Know that you are abstracting details at all times. Do not fight it, just be aware of it. Every time you interact with a system, interpret data, or make a decision, you’re inevitably simplifying reality to some degree.
Consider the internet: you know how to use it. You can open a browser, visit a website, and retrieve information. But do you understand what happens under the hood? How a Diffie-Hellman key exchange generates a shared secret between you and the server? How distributed systems enable cloud hosting?
You don’t need to know any of this to use it or “know how it works” in practical terms. These details are purposefully abstracted away, making the system accessible to the average user. However, this convenience comes at a cost. Without diving deeper, we risk misunderstanding critical elements — whether it’s how our data is handled or why a system fails under certain conditions. From a technical perspective, you can get by on your abstractions.
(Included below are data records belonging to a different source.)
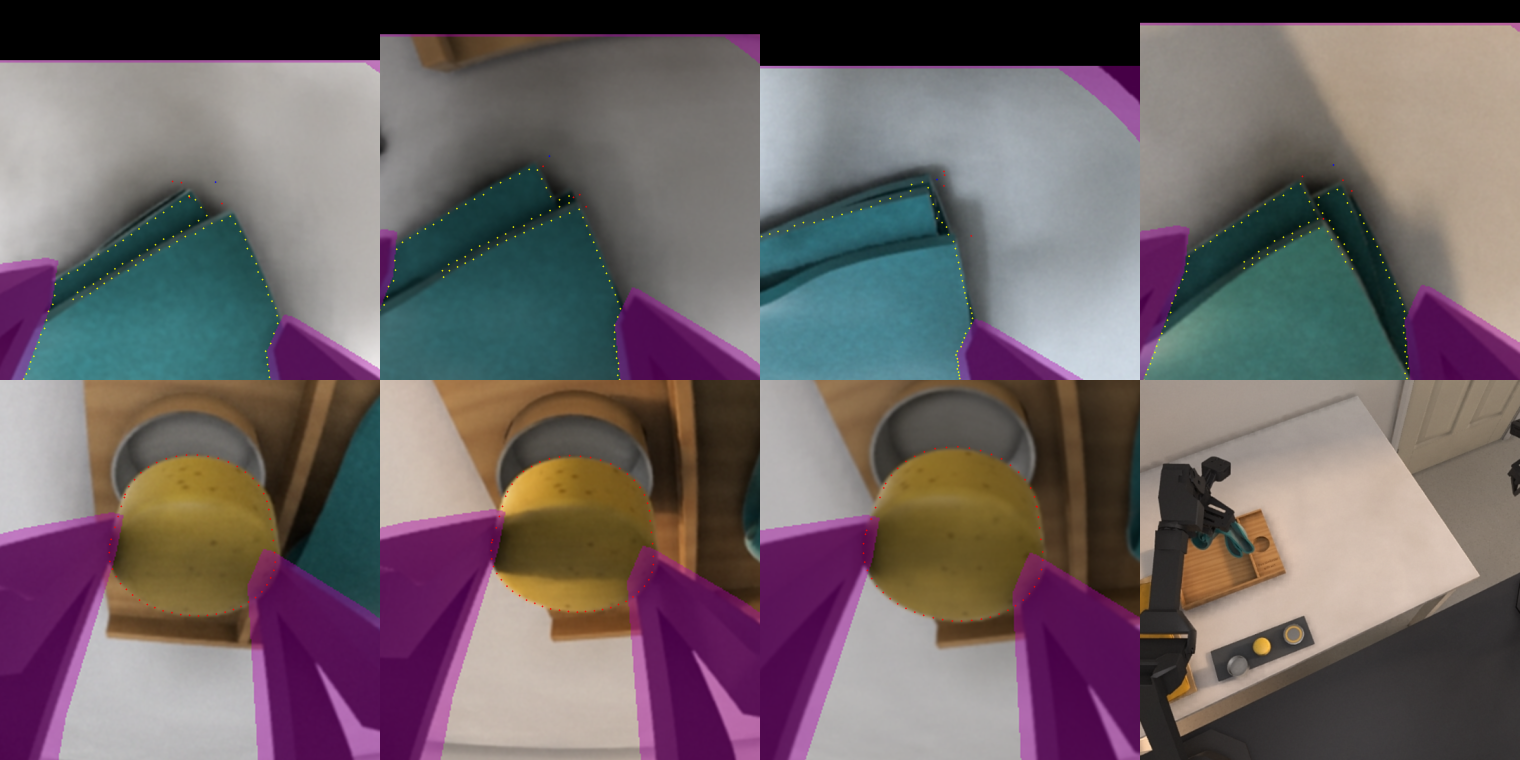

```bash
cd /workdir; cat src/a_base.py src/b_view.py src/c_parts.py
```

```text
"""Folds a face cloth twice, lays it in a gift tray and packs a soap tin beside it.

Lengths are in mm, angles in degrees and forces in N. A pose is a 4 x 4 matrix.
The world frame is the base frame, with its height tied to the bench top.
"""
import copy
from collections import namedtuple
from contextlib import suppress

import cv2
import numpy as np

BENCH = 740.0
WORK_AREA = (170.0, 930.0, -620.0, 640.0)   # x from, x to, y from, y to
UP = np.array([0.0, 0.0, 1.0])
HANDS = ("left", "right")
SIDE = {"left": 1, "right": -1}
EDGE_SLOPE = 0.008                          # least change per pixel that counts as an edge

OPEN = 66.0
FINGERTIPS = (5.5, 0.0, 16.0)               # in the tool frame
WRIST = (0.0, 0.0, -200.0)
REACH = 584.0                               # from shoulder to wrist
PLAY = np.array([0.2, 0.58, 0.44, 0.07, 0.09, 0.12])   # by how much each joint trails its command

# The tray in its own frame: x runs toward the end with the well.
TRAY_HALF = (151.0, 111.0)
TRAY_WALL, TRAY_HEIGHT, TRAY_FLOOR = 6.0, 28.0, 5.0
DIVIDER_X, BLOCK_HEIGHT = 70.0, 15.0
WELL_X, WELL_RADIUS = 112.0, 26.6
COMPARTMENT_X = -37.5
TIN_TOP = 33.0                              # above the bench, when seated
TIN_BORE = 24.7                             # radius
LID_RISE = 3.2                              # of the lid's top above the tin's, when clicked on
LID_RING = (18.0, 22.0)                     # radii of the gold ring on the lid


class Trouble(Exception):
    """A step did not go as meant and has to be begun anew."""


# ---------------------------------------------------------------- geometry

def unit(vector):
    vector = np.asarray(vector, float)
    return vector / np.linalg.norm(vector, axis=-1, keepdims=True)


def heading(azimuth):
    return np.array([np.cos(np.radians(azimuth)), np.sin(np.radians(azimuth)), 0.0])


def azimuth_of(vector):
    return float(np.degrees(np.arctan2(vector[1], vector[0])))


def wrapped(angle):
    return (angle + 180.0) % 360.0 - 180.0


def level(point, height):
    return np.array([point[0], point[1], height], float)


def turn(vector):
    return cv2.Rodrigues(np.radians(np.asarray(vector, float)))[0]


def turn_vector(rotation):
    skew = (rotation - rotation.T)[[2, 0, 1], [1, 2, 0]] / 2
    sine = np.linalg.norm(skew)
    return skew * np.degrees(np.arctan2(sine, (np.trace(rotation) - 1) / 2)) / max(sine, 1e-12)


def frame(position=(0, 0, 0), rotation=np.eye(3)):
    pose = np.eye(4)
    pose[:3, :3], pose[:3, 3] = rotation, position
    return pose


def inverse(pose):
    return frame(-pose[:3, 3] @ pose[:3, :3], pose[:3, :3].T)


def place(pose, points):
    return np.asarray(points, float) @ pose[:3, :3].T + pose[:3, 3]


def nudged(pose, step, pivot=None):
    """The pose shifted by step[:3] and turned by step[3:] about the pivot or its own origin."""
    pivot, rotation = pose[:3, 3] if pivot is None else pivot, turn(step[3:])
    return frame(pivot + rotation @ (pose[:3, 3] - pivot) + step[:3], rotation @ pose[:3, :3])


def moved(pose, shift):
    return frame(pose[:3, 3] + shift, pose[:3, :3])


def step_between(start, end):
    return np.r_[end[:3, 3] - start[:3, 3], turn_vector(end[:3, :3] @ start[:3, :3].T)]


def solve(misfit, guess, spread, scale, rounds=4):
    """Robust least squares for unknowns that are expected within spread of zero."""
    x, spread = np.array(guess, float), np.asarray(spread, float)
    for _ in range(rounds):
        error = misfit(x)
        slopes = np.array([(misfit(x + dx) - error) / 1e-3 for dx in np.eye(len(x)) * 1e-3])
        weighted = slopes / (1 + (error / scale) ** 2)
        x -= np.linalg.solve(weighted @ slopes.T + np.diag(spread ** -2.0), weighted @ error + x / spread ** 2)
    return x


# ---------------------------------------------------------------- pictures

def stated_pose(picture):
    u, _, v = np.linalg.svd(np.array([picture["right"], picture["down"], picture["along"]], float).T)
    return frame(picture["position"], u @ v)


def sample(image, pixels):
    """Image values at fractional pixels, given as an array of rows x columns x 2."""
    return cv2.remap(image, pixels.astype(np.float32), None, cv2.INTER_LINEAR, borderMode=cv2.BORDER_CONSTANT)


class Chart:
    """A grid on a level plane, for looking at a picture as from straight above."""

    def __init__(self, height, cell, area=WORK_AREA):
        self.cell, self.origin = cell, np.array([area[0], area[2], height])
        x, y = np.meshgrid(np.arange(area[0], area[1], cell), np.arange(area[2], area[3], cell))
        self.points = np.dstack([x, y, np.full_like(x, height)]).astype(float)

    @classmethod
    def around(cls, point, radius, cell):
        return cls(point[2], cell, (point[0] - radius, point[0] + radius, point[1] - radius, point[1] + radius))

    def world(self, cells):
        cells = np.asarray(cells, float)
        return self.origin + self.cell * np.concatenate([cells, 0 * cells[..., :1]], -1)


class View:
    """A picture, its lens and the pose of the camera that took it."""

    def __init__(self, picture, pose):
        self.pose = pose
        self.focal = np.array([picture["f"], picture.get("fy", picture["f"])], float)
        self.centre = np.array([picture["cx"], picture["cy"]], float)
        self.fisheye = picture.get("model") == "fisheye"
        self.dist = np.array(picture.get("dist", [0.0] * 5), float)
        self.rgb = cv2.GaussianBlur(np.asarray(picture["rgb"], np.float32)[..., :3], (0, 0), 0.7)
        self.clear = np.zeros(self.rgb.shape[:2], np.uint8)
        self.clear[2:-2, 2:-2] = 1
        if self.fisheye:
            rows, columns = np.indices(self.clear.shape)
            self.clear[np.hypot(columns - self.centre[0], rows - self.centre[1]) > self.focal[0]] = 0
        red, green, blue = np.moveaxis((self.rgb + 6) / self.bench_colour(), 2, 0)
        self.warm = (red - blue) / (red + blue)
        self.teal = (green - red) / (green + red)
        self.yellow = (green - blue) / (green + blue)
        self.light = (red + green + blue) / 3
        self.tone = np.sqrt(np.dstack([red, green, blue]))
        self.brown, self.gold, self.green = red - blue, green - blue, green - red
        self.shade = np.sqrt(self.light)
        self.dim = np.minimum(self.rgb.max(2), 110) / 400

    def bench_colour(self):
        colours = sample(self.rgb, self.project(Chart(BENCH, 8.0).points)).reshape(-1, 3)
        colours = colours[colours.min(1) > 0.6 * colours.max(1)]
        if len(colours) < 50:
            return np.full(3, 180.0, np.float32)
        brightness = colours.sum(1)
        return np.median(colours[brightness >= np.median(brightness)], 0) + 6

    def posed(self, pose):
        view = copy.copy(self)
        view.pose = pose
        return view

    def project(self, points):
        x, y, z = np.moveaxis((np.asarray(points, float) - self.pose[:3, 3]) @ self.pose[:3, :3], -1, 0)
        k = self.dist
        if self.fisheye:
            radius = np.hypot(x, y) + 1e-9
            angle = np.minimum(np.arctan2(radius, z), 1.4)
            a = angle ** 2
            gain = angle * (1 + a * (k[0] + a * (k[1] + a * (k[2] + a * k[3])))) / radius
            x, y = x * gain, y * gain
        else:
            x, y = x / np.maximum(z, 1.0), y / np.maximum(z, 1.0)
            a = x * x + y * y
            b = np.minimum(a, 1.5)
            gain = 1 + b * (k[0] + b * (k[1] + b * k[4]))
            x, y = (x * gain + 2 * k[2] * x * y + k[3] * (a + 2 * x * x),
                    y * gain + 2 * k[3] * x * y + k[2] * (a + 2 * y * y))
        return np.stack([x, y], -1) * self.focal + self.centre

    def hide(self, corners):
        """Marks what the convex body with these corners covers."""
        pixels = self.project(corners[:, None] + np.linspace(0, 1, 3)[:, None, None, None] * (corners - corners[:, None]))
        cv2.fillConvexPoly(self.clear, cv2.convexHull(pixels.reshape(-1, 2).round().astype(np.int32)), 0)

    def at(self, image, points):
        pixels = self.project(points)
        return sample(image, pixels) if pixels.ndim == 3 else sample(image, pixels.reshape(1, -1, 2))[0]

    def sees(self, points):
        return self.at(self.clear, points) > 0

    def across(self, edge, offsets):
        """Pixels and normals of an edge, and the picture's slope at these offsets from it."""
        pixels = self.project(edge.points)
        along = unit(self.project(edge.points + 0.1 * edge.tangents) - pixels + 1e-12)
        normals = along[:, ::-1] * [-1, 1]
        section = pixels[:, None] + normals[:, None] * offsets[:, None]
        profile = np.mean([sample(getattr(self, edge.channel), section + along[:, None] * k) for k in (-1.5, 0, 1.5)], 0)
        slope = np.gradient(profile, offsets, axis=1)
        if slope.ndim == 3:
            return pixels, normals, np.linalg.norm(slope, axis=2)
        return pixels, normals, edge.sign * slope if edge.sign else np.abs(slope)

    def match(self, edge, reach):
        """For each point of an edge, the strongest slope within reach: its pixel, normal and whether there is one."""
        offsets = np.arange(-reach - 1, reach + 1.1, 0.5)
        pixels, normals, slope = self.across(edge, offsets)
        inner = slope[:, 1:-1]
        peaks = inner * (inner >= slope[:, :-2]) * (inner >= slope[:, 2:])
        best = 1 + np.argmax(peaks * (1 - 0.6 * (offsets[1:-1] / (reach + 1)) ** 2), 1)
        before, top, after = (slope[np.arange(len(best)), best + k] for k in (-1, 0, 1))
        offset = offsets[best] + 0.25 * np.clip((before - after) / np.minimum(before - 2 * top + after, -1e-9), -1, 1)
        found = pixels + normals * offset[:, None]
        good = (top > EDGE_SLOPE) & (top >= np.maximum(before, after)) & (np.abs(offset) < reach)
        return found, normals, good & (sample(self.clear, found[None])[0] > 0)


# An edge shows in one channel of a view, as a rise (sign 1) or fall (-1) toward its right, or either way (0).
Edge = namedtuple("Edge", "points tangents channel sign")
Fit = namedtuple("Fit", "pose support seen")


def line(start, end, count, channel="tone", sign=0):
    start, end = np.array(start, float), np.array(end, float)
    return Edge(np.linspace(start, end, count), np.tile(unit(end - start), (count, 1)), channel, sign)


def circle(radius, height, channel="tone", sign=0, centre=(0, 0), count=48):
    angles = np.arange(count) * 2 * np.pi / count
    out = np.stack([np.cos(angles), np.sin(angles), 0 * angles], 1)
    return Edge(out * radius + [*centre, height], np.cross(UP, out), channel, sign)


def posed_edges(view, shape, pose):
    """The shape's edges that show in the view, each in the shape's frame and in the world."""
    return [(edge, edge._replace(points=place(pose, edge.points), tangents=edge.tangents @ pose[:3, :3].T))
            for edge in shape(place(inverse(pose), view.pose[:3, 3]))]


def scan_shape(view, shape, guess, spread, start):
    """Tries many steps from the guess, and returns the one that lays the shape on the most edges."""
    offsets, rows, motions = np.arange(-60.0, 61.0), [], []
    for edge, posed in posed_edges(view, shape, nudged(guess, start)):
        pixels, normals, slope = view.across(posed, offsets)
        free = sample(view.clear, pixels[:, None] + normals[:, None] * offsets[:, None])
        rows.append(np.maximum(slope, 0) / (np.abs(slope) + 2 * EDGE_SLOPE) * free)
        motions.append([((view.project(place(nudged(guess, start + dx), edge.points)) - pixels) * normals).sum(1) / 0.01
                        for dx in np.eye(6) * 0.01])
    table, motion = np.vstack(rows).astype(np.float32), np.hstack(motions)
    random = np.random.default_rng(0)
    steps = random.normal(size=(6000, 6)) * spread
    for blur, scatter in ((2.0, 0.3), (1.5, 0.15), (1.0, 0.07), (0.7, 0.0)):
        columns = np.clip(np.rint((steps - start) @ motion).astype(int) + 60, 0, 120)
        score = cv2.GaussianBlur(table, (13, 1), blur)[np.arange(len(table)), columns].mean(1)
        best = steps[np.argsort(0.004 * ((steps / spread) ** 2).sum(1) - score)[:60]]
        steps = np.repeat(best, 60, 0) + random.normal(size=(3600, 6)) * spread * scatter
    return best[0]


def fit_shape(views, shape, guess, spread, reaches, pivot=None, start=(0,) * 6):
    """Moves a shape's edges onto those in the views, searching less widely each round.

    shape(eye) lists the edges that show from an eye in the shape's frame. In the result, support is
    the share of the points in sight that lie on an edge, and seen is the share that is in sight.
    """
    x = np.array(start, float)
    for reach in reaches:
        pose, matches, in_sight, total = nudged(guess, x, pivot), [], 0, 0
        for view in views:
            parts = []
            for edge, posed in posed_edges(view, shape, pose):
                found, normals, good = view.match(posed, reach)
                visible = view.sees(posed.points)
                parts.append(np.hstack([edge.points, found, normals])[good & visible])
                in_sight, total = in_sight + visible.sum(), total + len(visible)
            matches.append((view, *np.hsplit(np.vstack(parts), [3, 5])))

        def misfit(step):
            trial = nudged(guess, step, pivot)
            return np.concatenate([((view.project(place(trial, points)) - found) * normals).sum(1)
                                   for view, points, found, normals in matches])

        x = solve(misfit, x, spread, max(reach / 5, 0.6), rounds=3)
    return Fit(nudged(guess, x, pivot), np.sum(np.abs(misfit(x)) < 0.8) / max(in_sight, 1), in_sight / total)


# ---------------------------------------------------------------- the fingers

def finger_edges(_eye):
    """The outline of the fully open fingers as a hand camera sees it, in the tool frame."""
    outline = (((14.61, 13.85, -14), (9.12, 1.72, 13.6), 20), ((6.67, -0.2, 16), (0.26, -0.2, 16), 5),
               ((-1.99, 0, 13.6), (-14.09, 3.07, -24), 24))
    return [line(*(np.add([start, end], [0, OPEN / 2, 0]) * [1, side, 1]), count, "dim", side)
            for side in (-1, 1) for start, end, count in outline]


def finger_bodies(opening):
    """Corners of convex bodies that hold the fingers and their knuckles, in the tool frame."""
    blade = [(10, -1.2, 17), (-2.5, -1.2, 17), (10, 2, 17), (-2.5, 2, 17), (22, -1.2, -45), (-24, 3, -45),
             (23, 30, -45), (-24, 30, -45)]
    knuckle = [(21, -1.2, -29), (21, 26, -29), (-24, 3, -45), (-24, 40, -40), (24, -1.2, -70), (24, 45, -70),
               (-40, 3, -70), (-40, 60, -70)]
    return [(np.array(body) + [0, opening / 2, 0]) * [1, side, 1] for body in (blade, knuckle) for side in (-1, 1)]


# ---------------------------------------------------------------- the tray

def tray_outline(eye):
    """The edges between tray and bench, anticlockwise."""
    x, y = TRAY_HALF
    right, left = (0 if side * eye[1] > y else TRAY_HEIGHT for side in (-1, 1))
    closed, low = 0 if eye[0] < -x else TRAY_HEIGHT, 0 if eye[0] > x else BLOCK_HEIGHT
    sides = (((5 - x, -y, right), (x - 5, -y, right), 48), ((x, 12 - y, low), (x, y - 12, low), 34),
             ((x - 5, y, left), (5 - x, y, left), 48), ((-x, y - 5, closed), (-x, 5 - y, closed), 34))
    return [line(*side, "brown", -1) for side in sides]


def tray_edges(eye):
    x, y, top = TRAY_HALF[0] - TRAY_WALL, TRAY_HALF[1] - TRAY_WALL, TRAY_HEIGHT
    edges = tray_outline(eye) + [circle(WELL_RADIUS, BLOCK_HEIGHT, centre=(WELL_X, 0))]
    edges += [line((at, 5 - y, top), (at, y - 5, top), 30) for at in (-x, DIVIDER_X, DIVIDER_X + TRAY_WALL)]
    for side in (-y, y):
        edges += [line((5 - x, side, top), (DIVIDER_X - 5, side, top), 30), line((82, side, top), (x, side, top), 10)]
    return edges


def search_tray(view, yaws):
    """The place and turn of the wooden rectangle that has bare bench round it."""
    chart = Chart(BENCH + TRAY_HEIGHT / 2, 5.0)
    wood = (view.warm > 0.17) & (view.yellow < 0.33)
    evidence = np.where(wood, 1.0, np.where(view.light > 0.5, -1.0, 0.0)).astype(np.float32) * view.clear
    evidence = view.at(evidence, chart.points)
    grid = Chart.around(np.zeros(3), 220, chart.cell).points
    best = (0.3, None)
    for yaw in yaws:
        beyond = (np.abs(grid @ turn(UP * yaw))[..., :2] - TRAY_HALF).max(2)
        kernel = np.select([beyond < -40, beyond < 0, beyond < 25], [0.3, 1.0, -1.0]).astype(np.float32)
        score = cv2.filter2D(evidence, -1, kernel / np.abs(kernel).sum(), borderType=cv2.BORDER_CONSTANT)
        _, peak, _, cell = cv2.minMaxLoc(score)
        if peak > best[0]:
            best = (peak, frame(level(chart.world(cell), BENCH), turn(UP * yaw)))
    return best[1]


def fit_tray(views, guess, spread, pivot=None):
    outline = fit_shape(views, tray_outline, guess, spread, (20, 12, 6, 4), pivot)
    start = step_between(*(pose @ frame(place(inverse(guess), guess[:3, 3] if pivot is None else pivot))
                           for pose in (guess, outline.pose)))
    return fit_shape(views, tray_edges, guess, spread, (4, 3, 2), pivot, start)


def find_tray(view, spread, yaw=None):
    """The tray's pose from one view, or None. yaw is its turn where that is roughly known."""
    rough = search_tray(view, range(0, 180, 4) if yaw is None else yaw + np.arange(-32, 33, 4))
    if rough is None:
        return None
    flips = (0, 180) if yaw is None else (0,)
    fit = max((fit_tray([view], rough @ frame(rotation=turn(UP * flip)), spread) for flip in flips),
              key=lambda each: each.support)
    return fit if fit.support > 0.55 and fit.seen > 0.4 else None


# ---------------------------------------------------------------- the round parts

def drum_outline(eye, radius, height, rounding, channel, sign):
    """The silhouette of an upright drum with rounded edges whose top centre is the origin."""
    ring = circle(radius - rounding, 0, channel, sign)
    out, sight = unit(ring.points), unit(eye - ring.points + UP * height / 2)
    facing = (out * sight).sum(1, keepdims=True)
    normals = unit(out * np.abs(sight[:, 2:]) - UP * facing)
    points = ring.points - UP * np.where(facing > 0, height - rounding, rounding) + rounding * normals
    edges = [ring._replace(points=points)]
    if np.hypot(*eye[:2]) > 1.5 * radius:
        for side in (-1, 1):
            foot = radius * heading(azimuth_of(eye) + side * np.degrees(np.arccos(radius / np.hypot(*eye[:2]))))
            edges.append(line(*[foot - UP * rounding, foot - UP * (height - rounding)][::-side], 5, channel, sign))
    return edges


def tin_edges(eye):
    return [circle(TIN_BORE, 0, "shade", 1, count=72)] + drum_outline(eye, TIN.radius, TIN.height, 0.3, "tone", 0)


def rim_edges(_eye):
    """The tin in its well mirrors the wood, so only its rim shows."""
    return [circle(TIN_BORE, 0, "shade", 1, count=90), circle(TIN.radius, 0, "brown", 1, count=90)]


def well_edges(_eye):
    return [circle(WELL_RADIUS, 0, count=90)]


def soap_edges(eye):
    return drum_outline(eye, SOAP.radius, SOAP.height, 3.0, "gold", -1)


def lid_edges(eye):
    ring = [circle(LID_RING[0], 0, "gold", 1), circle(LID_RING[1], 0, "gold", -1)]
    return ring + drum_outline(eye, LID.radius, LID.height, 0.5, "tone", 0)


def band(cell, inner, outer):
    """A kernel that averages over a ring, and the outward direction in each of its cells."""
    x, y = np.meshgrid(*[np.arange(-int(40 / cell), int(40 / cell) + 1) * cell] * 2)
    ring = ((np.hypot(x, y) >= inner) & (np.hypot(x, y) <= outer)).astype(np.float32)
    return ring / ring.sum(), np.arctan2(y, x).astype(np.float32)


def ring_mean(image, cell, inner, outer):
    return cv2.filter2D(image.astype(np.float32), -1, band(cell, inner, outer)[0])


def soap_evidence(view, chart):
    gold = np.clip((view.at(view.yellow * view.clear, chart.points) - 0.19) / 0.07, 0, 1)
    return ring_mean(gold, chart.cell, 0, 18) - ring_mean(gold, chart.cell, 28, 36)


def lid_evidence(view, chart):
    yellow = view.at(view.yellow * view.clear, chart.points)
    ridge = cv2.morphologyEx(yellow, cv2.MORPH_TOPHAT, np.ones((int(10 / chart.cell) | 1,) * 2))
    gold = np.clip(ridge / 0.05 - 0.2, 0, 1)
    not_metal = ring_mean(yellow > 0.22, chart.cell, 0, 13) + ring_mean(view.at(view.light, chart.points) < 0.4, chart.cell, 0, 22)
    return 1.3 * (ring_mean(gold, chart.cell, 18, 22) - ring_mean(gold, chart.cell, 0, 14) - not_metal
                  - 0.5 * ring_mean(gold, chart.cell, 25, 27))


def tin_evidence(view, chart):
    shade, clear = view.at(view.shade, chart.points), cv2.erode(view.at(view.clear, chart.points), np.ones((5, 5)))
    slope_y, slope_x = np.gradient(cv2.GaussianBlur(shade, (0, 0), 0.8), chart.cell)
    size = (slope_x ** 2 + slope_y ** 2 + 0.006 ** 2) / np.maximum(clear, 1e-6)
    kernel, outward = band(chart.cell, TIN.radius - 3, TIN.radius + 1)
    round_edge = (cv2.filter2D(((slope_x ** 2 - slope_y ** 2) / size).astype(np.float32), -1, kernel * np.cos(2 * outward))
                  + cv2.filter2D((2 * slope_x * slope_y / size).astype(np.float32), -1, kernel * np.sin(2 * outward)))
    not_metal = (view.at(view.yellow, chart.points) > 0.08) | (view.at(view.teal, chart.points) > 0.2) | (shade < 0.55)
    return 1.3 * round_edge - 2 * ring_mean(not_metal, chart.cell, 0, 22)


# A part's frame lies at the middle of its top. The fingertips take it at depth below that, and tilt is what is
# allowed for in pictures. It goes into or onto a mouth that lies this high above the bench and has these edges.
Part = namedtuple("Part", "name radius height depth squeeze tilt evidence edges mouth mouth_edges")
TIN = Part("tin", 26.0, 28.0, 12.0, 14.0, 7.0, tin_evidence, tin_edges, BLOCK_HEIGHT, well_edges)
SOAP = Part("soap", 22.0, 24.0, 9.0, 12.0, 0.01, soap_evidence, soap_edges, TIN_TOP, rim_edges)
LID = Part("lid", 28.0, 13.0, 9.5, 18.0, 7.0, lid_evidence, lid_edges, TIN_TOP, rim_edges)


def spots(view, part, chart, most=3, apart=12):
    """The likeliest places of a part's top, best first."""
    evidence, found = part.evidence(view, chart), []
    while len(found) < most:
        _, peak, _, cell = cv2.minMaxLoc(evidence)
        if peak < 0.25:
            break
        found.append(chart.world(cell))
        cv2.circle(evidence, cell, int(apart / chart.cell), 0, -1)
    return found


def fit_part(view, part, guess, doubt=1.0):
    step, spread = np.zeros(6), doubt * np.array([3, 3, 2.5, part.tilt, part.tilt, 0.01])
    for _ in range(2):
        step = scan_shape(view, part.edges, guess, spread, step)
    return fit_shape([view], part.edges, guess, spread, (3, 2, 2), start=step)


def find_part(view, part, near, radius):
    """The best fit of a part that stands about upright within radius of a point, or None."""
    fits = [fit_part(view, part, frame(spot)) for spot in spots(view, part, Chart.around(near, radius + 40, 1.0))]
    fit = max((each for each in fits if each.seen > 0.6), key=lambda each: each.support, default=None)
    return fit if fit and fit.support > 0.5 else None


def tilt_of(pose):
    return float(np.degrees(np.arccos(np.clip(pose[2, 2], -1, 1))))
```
From a markets perspective, abstractions are significantly more dangerous to rely on; and heuristic thinking is outright irresponsible.
The path forward is to practice recognizing when and where you’re doing this. Once you’re aware, you can make a conscious choice:
Do you dive deeper, revisiting first principles to build a more accurate understanding?
Or do you trust the heuristic/abstraction and move forward efficiently?
Practice recognizing this, and you will gain autonomy over the subconscious habit. Become comfortable shifting between first principles and high level abstractions.
How do I use this knowledge to create generational wealth and save my grandchildren from public transportation?
(for the chad urbanists, this can be read as “how can I become so wealthy that I may fix US city planning, such that my grandchildren won’t be subjected to the horrid public transit present in the states today”)
Non-diseased readers may exit the article here.
“Beware of heuristic thinking”, “Start from first principles”
Those of you in the crypto industry have likely heard statements that rhyme with these, such as
“Reasoning by analogy actively leads to the wrong conclusion”
A pedestrian market participant may say, “This protocol is just like X but with Y.” While anchoring new concepts to existing knowledge can help you grasp technical details, it often leads to flawed assumptions about the protocol’s role in the broader market. Drawing surface-level parallels to other industries or past cycles will almost certainly result in building false foundations.
Importantly, first principles thinking from only a technical perspective is not enough. The best tech does not win, so understanding the tech ‘better’ is not the silver bullet. You can argue about protocol Z’s tech being better, but do you want to be right or do you want to make money? You must understand a product’s relative position in the broader market, and understand it from first principles.
This is where the danger lies for 2nd cycle participants: they start learning about the tech. They’ll left curve their way to gains in their 1st cycle, only to painfully mid curve the next. Learning about the underlying technology without commensurate knowledge of markets will make you a worse trader.
Break down all of your assumptions about the market. Start from the ground up. Challenge your existing ideas. Keep doing this and you’ll see patterns, the same way a technical analyst will see how the technical roadmaps of every crypto project rhyme.